First of all, yes, this book can absolutely be read on its own. Pearl has kindly given enough information to the reader to get them up to speed on the horrifying influences of Dante in New England while guiding them through his new and equally horrifying influences in old England. As I didn't know much about any of the protagonists of this story, I was also glad that Pearl spent almost as much time with their stories as he did with the main plot. I ended up doing a lot of Googling when the book was over! His books are always so well researched and authentic that it's sometimes hard to believe that these strange happenings are not actually historical.

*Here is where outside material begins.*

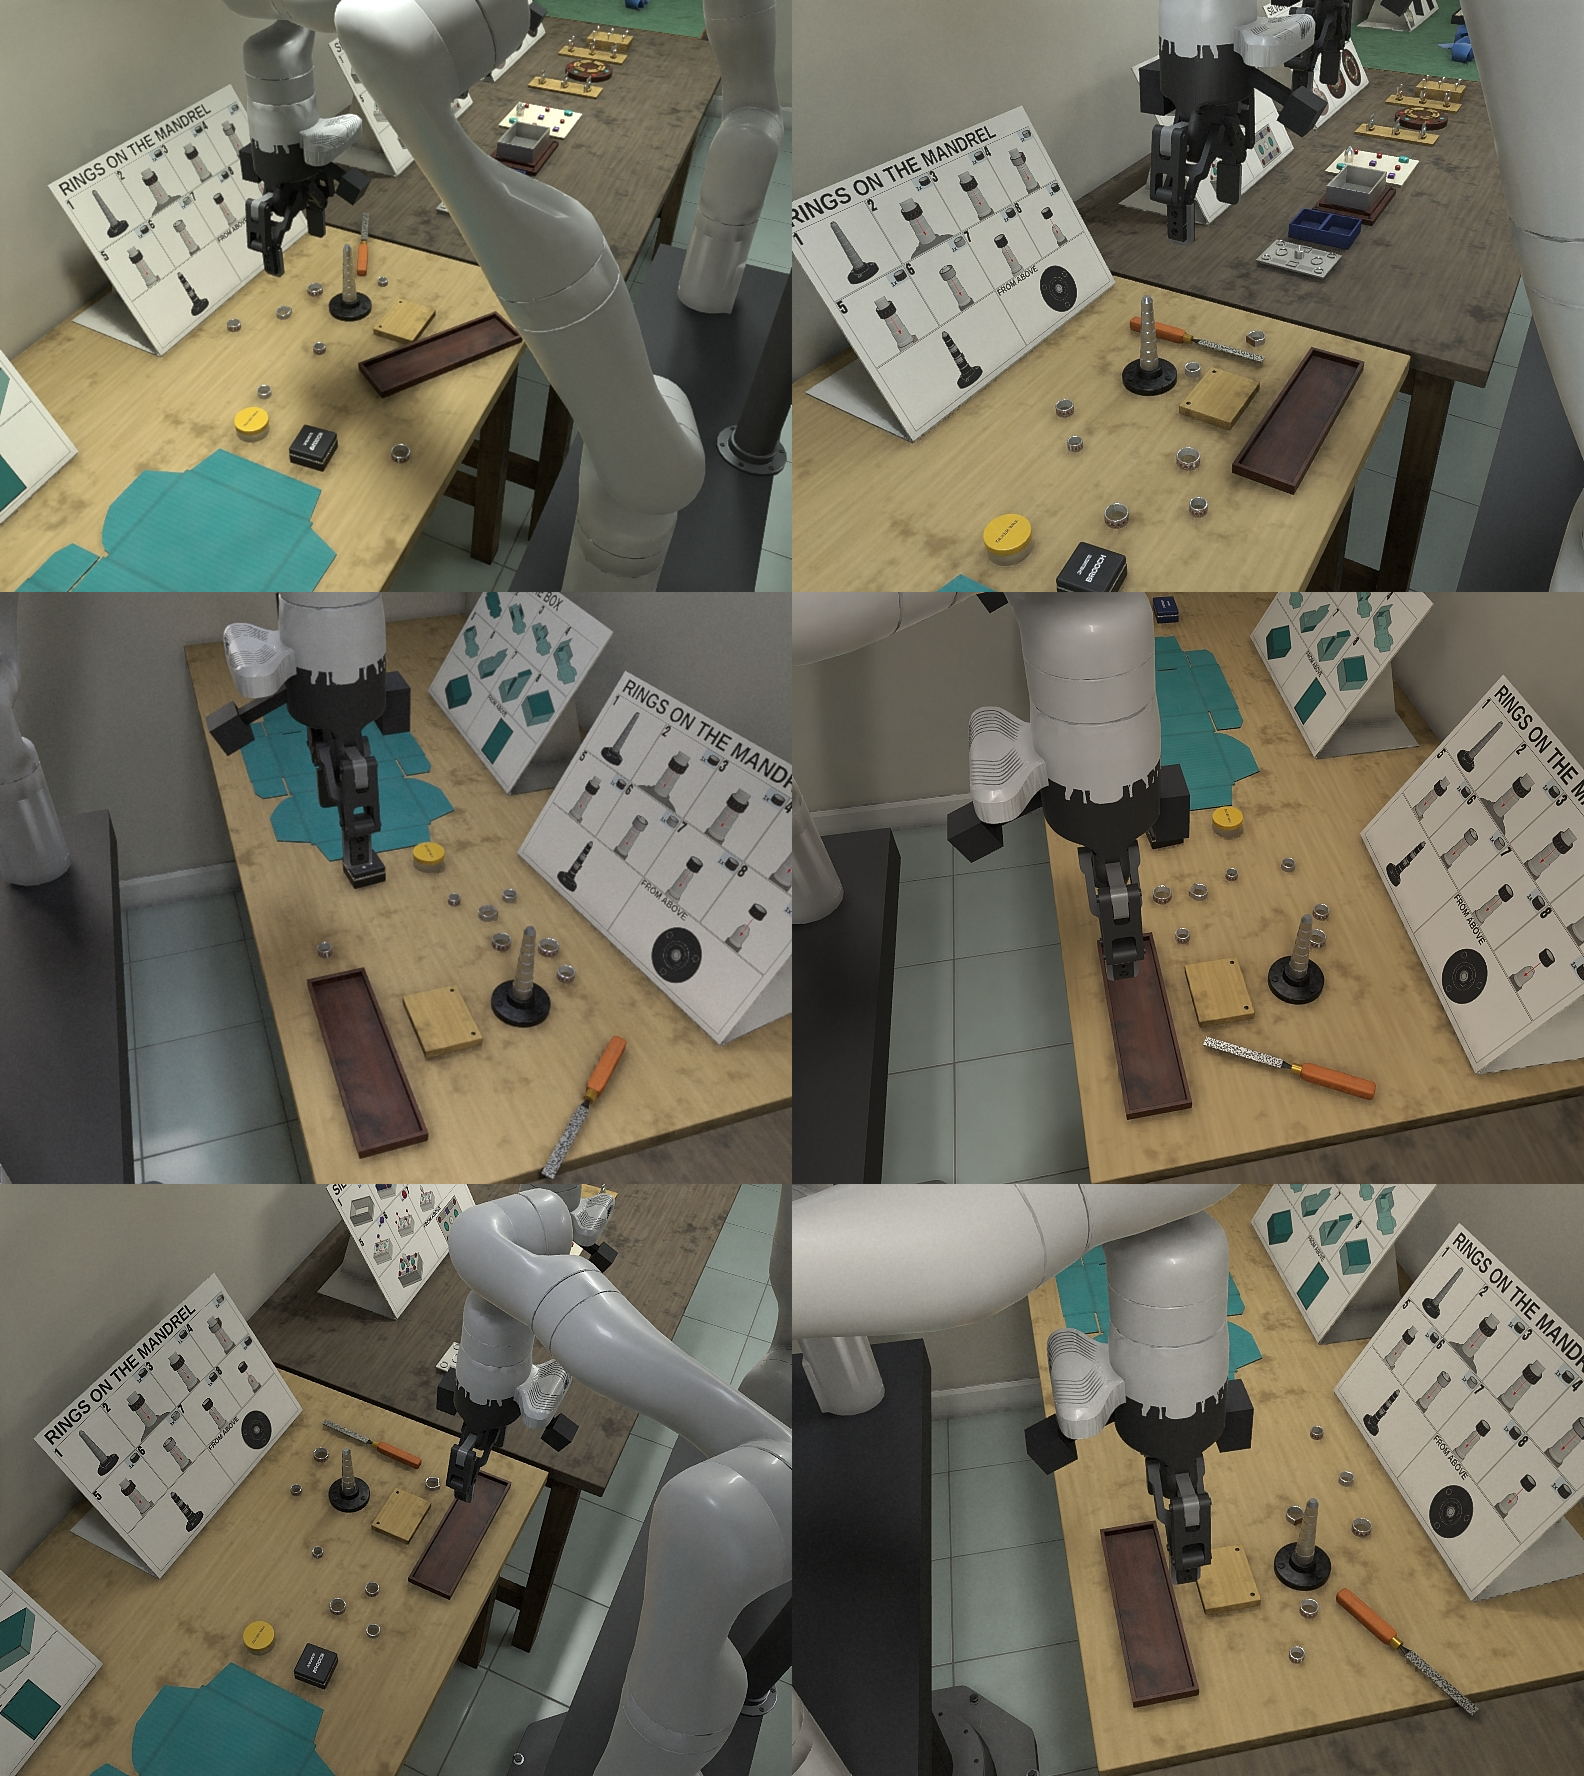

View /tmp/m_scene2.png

https://webereading.com/2018/07/new-release-dante-chamber.html ( )
  klpm | Aug 26, 2018 |
As a series of deaths seemingly related to Dante's 'Purgatorio' sweeps London, Christina Rossetti is concerned that her brother (Dante) Gabriel may become the next victim. She recruits the widowed Robert Browning, Poet Laureate Tennyson, and the visiting American Oliver Wendell Holmes to assist her in her investigations. -- At first, this book was not terribly interesting, despite the originality of the methods of death, but it grew on me as I kept reading. Making Christina Rossetti the central figure and prime mover of the action was a masterstroke, and the solution/resolution to the mystery itself both unexpected and satisfying. Not, perhaps, the author's best effort (that would be "The Last Dickens," IMHO), but a worthy one nonetheless. ( )
  David_of_PA | Jul 14, 2018 |
I am not a poet, nor do I know much about poets. So, I was not familiar with the writings of Browning, Tennyson, or the others that Matthew Pearl refers to in Dante’s Chamber. There were times that I felt like I was lost, times I felt like I had no clue what was being referred to but I kept reading. I wanted to know where Christina’s brother was.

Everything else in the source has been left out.